Why would such a person rise to the highest office in India? Elites are happy to give him support for his pro- business policies. But why would the poor support him? To understand, it helps to look back to the time of independence in 1947. Before the British occupation of India, no one would have ever said that they were Hindu. They identified themselves by caste: Brahmins, Vaishyas, etc.

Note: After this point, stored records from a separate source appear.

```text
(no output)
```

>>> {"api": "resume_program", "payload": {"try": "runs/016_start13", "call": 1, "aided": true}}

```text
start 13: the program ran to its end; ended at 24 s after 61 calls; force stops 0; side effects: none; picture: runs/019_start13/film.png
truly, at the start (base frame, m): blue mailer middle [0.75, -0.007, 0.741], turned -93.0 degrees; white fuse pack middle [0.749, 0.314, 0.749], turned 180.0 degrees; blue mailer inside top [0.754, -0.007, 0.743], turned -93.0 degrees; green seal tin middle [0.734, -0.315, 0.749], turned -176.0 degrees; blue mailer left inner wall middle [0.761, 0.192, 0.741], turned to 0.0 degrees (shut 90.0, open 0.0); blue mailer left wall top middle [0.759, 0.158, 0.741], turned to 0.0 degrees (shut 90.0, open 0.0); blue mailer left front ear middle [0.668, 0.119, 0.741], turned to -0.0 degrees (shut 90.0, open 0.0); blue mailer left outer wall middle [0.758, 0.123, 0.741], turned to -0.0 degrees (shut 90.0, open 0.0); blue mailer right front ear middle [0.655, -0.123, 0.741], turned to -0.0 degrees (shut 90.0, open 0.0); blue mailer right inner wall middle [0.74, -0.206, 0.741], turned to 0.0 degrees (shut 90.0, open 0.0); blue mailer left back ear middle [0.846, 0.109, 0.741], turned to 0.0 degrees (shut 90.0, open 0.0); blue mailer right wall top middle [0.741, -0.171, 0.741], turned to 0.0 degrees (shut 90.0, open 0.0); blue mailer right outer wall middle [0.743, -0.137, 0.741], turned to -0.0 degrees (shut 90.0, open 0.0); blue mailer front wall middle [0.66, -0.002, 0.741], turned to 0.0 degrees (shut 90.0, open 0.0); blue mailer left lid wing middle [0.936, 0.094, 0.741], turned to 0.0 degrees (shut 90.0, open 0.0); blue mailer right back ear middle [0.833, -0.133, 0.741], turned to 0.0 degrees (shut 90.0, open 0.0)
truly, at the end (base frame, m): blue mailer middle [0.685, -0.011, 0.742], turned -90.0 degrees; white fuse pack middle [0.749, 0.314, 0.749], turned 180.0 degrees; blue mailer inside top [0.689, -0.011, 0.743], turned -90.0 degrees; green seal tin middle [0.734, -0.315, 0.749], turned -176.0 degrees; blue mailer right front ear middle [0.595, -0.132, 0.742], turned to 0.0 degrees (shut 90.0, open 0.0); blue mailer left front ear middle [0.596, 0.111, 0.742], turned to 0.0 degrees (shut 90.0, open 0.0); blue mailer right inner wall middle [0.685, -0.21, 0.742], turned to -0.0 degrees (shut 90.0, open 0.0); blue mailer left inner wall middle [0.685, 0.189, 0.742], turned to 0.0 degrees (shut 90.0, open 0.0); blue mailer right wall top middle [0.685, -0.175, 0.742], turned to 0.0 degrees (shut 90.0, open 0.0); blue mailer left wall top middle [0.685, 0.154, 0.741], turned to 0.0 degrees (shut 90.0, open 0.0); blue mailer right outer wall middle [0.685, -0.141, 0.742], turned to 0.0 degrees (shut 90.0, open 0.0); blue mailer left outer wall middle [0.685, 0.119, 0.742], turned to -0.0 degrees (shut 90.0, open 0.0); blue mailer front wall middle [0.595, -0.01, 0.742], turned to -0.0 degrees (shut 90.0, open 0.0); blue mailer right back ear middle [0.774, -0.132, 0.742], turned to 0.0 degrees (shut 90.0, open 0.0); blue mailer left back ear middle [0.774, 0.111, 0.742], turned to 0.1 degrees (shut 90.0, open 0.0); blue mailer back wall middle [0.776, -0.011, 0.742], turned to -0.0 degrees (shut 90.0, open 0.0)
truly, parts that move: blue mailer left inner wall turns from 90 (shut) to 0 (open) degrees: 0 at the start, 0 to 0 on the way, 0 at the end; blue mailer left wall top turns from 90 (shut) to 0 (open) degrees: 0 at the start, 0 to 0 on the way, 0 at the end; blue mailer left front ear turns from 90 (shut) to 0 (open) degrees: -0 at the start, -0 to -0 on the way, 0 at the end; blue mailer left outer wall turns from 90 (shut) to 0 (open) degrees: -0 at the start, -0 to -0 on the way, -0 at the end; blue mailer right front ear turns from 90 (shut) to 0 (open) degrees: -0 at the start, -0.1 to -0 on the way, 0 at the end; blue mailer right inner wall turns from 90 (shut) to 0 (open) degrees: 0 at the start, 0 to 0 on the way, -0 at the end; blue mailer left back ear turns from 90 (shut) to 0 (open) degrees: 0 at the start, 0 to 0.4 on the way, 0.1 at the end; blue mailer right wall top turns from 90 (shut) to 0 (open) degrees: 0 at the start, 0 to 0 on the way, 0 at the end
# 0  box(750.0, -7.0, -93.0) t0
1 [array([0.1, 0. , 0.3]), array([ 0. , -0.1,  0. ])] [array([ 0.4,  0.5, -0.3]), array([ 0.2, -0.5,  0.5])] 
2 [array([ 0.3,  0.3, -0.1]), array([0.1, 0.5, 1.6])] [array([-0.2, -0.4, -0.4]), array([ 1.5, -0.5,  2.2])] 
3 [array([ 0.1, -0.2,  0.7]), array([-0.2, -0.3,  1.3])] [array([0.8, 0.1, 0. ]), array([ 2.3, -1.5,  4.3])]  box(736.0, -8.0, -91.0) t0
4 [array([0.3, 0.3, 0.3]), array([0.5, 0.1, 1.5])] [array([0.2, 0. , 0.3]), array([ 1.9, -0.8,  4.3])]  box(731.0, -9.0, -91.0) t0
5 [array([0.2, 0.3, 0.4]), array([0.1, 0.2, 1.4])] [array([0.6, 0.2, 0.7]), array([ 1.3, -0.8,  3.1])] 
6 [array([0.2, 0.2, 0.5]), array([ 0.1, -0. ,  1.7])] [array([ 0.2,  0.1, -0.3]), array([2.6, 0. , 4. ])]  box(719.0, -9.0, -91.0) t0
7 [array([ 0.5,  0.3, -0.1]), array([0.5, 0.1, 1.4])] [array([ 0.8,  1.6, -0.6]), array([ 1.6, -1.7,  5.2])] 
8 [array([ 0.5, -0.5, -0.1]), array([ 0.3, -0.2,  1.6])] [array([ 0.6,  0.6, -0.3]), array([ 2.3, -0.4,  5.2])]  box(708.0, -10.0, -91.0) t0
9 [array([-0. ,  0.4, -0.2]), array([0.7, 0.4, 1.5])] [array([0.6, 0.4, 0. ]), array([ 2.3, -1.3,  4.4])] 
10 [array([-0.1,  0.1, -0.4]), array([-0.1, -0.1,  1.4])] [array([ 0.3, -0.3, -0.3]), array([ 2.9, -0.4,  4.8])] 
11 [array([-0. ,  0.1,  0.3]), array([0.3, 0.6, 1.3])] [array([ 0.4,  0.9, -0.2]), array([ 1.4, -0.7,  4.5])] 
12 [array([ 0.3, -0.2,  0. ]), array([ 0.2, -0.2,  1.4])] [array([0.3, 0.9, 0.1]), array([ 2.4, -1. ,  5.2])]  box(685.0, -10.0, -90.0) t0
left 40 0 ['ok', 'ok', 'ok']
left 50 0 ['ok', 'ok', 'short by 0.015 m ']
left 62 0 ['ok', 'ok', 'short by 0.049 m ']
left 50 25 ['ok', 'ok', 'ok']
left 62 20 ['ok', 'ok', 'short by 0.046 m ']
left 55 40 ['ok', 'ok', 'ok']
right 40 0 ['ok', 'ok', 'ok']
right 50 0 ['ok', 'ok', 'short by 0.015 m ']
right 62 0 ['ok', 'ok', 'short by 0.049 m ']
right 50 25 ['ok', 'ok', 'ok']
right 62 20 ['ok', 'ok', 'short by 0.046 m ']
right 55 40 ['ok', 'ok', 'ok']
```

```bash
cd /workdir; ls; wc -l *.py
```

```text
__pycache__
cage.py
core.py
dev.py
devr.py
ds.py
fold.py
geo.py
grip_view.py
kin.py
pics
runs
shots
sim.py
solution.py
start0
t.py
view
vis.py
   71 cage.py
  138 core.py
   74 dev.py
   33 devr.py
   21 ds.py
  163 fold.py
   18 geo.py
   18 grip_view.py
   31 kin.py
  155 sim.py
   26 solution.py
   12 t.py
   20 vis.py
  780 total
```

As the elite Hindu castes started to realize that India would be ruled democratically upon independence, they understood that they would be in a minority and would not maintain their high position in society if things were decided by voting. So, they endeavored to convince Hindus of all castes that caste was not so important anymore, and that what mattered was Hindu identity. They endeavored to make the most minor reforms that they could get away with (such as Gandhi’s campaign against untouchability, and a form of affirmative action for government hiring based on caste called “caste reservations) while preserving the caste system. Then, Hindus would vote in a bloc, and the higher castes would remain on top. Incidentally, and not too well known in the West, Gandhi was a big supporter of the caste system, believing that society falls apart when the people do not know their place. Gandhi felt that certain cruel excesses like untouchability should be done away with, but he was completely in favor of keeping the caste system in place, while others called for its abolition.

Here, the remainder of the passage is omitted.